Bego Ćatić

Personal information
- Full name: Bego Ćatić
- Date of birth: 14 May 1963 (age 63)
- Place of birth: Bijeljina, SFR Yugoslavia
- Position: Defender

Senior career*
- Years: Team / Apps / (Gls)
- 1982–1986: Radnik Bijeljina / 120 / (4)
- 1986–1989: Šibenik / 109 / (6)
- 1989–1992: Zeytinburnuspor / 103 / (3)
- 1992–1997: Türkiyemspor Berlin / 130 / (8)
- 1997–2000: SD Croatia Berlin / 7 / (7)

Managerial career
- 1999–2001: SD Croatia Berlin
- 2006–2010: FC Anker Wismar

= Bego Ćatić =

Bosnian footballer

Bego Ćatić (born 14 May 1963) is a former Bosnian footballer who played in the former Yugoslavia and Turkey.

== Playing career ==
Born in Bijeljina, Ćatić started playing football for local side FK Radnik Bijeljina in the Yugoslav Second League. He would also join fellow Second League side HNK Šibenik.

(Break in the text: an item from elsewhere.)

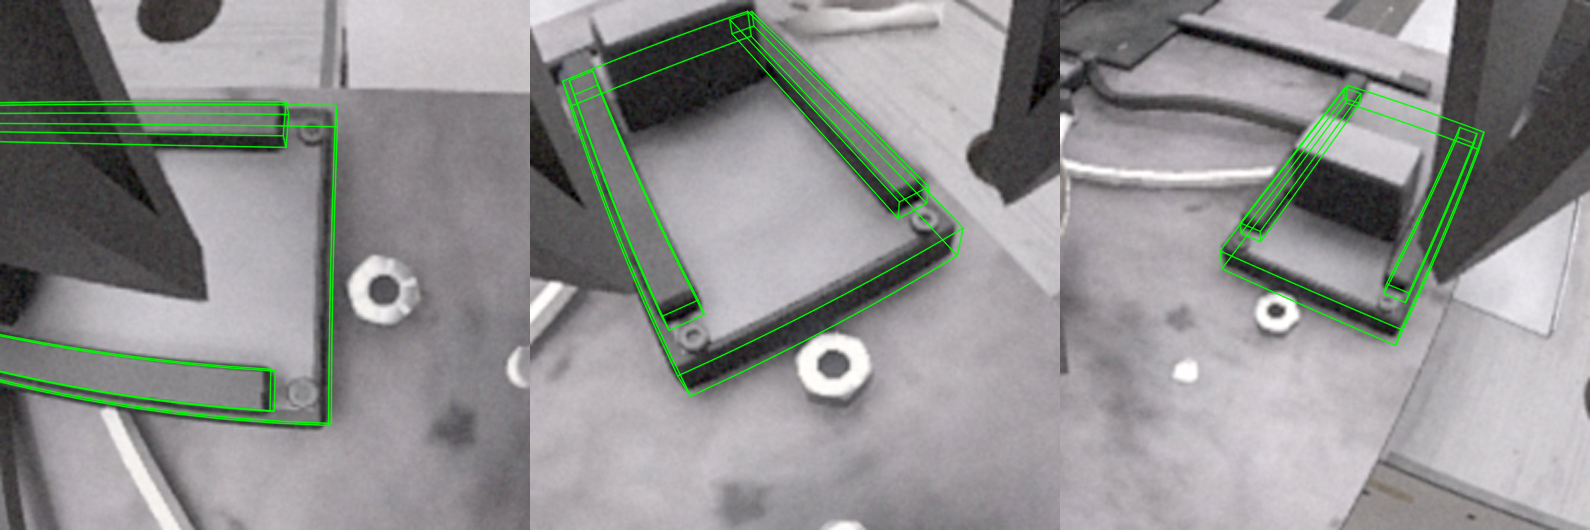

In 1989, Ćatić moved to Turkey, joining Süper Lig side Zeytinburnuspor for two seasons. He made 59 leagues appearances for the club.

He retired from professional football in 1991, and moved to Germany to play amateur football. He spent several seasons with Türkiyemspor Berlin, helping the club reach the regionalliga in 1994.

==Managerial career==
In 2006, Ćatić became a manager of German Oberliga side FC Anker Wismar.